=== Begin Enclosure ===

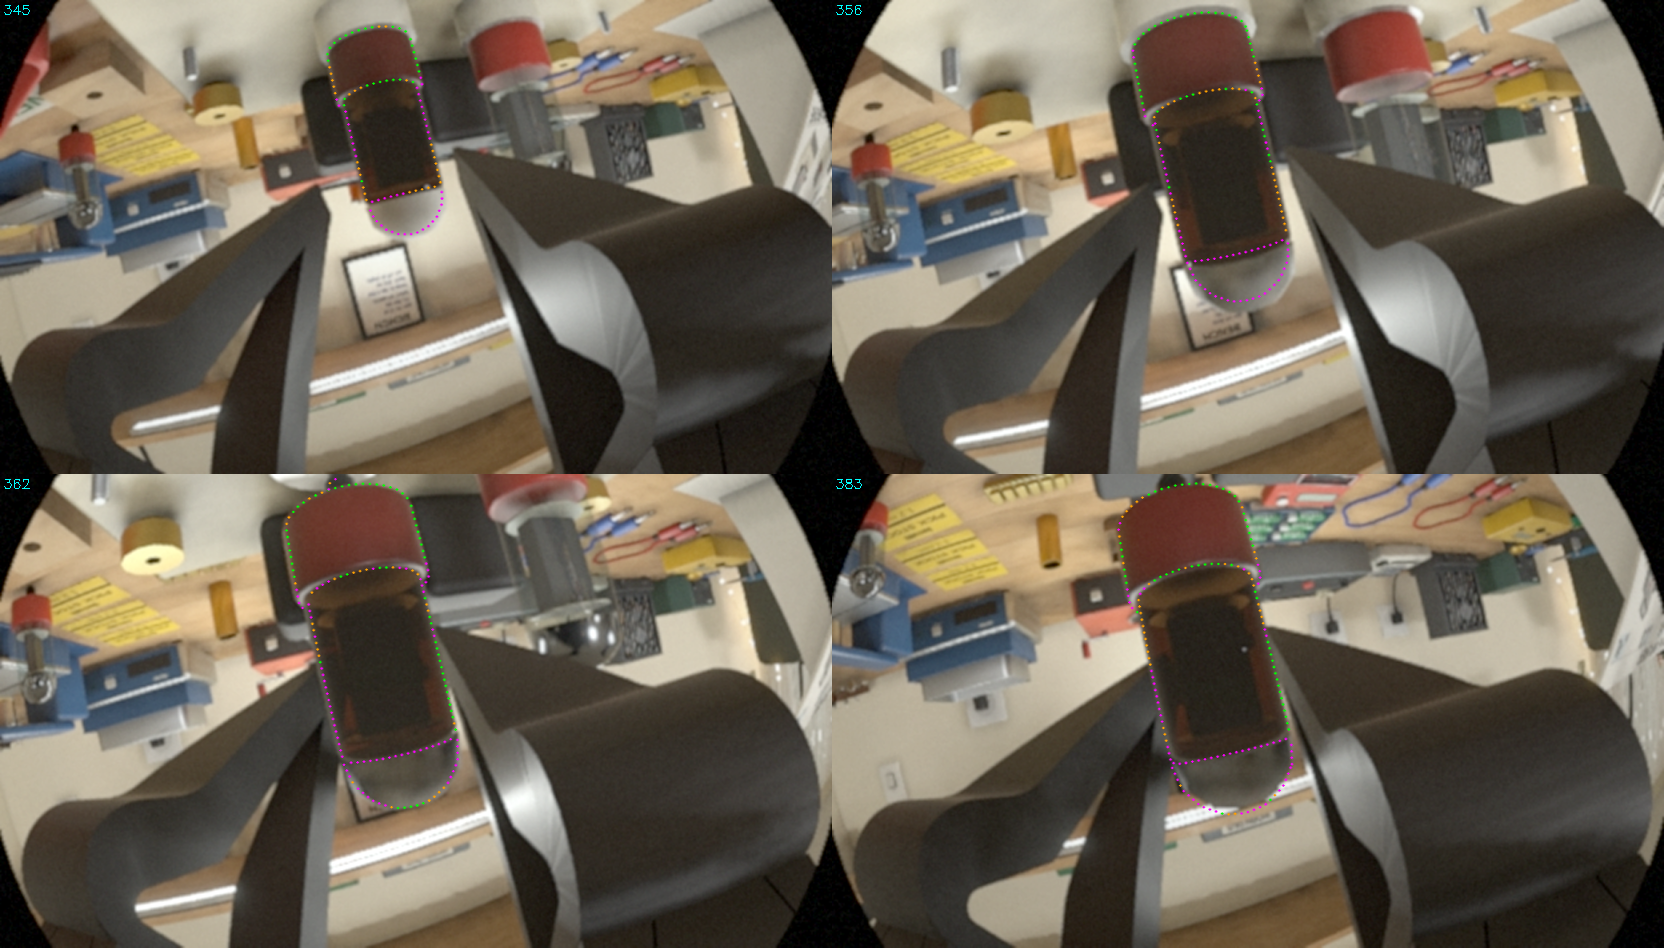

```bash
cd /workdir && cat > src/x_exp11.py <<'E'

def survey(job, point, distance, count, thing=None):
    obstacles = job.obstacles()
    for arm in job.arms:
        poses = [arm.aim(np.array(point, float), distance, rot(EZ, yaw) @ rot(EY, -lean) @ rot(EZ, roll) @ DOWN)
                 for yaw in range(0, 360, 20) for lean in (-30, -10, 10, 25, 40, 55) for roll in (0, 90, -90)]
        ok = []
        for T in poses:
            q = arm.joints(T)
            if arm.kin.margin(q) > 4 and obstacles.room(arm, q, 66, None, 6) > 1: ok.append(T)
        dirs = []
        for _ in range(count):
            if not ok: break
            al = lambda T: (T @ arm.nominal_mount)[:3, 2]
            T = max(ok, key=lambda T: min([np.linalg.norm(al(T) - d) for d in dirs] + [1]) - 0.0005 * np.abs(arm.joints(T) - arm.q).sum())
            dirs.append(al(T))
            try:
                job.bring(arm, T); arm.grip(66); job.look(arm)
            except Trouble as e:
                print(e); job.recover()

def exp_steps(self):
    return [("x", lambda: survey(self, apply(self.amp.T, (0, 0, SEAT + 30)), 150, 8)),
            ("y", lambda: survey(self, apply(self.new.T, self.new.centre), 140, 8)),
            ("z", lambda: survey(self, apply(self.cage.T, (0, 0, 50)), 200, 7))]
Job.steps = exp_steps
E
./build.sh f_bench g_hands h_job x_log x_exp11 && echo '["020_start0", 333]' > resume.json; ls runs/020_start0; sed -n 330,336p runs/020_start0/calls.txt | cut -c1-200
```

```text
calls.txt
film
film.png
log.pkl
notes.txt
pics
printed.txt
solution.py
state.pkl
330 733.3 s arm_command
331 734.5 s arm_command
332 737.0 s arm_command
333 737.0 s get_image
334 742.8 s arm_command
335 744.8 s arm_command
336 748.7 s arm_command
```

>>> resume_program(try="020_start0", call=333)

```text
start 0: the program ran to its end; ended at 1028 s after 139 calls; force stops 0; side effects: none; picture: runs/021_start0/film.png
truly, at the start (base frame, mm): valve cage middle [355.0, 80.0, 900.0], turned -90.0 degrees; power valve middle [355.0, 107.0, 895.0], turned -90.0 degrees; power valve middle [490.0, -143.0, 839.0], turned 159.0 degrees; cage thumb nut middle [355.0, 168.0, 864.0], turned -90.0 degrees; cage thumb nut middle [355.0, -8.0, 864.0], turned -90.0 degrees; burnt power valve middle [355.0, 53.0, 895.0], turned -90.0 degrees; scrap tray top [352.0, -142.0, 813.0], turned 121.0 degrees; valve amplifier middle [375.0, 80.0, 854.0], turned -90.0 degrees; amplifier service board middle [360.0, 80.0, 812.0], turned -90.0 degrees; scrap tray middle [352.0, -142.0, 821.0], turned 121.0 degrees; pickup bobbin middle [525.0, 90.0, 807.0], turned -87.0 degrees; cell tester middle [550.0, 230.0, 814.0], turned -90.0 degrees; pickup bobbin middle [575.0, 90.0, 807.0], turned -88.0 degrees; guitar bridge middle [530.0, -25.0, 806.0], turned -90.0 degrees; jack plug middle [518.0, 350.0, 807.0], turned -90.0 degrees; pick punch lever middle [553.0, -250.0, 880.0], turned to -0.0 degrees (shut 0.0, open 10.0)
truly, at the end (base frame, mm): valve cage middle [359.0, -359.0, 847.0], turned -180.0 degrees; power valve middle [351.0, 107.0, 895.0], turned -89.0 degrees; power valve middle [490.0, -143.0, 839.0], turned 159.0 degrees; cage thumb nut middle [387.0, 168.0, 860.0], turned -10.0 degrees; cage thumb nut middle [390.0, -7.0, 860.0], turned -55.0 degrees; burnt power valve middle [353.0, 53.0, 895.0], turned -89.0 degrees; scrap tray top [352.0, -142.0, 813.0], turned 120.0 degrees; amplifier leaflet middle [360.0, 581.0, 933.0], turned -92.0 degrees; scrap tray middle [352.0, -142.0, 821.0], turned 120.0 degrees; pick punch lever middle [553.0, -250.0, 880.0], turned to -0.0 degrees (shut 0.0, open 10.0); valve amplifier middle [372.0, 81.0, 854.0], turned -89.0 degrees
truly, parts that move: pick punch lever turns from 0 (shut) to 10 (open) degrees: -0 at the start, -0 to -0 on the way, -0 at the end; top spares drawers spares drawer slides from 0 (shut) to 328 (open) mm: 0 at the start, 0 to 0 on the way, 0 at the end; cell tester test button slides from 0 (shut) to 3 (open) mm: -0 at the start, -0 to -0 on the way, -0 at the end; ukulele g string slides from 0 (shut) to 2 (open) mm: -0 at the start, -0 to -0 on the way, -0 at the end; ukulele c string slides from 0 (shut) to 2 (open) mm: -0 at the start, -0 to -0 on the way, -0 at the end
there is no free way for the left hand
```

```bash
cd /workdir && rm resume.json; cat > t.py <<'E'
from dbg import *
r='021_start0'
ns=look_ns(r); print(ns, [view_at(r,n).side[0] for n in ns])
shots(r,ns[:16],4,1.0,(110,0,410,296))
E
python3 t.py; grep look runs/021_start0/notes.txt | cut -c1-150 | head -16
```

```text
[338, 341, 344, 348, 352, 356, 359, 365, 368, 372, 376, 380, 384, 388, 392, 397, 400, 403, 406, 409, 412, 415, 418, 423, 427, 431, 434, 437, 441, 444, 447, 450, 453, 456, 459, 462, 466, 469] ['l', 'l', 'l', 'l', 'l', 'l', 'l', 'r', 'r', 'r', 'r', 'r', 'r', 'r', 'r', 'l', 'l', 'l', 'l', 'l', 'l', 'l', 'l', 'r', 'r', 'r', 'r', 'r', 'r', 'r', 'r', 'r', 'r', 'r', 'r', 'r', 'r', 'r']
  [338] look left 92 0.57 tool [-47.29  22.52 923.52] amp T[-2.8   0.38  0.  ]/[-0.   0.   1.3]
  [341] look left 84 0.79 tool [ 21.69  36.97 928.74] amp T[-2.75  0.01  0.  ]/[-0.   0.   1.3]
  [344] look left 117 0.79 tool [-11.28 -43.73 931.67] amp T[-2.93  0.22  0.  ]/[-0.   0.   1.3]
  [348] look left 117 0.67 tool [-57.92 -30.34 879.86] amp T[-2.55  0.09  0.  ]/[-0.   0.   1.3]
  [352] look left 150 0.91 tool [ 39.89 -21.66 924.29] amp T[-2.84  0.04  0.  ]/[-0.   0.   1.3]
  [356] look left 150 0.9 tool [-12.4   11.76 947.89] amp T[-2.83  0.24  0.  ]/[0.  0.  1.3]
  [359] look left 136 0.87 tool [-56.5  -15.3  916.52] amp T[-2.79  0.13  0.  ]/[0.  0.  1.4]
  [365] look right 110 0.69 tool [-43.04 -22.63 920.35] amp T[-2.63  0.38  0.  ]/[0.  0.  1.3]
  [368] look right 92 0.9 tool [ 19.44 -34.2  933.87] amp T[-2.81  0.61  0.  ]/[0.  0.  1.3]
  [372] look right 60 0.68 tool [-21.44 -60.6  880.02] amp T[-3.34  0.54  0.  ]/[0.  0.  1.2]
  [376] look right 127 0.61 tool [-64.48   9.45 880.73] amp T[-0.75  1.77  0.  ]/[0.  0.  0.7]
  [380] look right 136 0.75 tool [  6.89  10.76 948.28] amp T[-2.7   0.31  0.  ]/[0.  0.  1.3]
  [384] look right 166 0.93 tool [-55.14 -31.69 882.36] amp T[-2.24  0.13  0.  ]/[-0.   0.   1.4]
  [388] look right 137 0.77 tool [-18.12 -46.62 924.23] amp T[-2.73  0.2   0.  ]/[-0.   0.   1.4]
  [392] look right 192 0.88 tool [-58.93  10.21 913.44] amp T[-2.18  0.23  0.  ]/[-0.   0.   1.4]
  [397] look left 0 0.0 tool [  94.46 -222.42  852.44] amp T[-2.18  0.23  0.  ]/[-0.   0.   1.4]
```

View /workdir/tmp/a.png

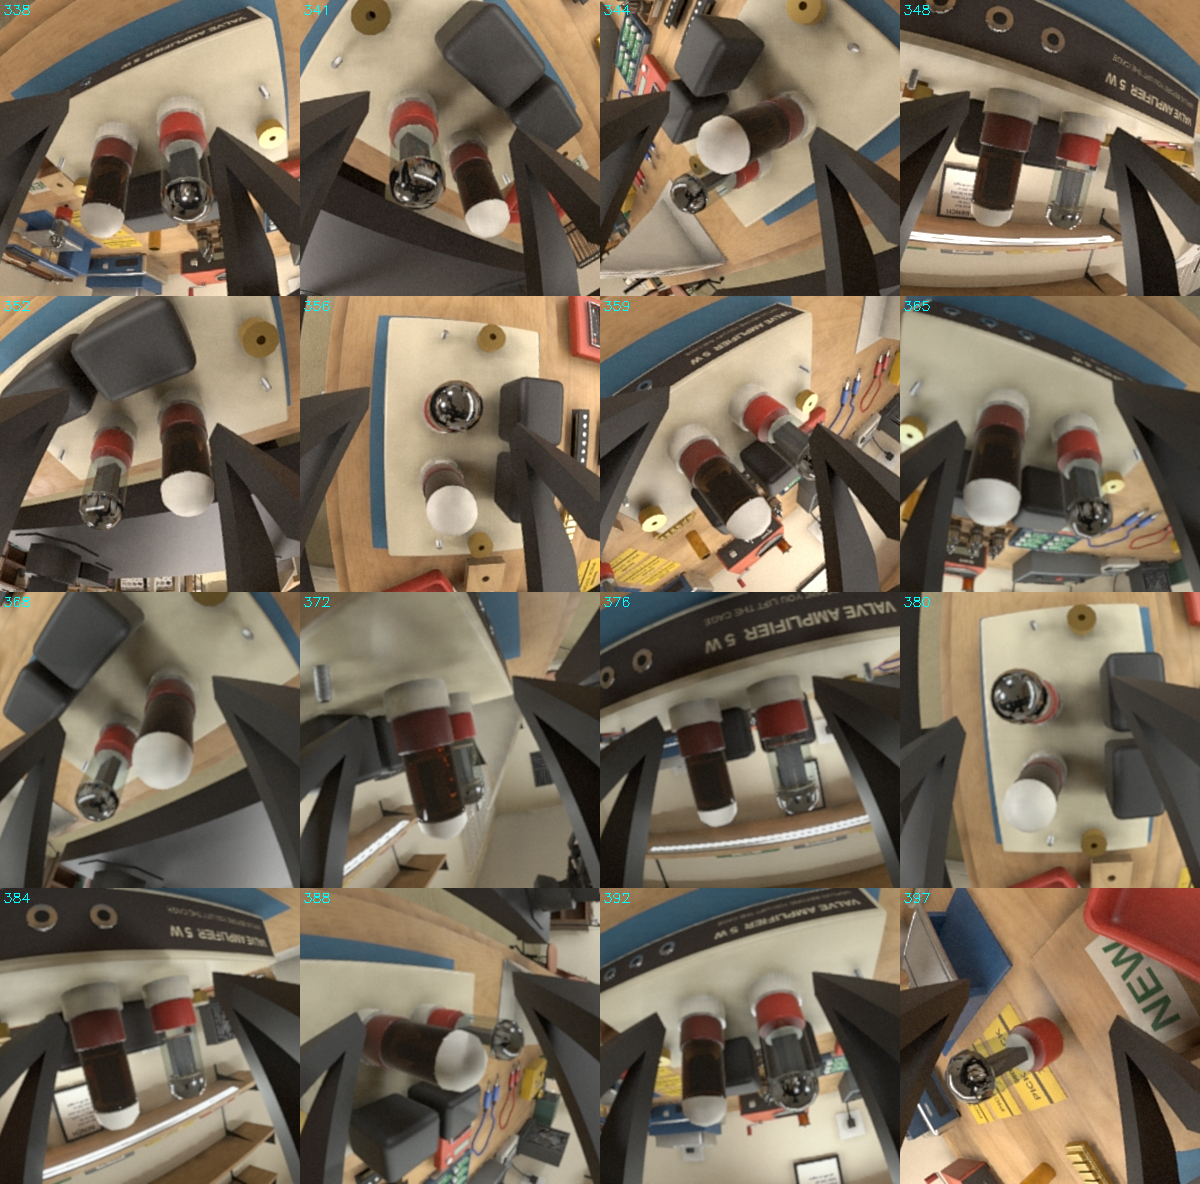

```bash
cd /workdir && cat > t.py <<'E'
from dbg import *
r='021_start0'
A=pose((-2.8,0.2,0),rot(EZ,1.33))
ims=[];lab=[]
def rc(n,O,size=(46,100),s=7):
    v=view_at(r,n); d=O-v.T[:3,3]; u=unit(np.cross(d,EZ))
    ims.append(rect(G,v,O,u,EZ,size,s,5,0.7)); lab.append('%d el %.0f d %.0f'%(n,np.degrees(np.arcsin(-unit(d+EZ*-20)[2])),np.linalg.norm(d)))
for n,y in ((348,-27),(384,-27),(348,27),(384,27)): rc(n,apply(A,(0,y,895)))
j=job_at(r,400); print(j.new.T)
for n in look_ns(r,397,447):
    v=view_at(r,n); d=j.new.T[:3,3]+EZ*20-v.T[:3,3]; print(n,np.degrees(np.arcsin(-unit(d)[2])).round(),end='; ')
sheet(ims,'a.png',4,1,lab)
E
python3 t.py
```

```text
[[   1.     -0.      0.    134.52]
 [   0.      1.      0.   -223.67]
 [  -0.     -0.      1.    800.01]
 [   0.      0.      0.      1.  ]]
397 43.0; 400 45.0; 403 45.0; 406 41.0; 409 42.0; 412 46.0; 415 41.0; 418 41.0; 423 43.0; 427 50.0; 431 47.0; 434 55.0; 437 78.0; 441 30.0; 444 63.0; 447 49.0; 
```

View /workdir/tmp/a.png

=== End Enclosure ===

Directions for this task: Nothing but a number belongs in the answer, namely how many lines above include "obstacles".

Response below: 2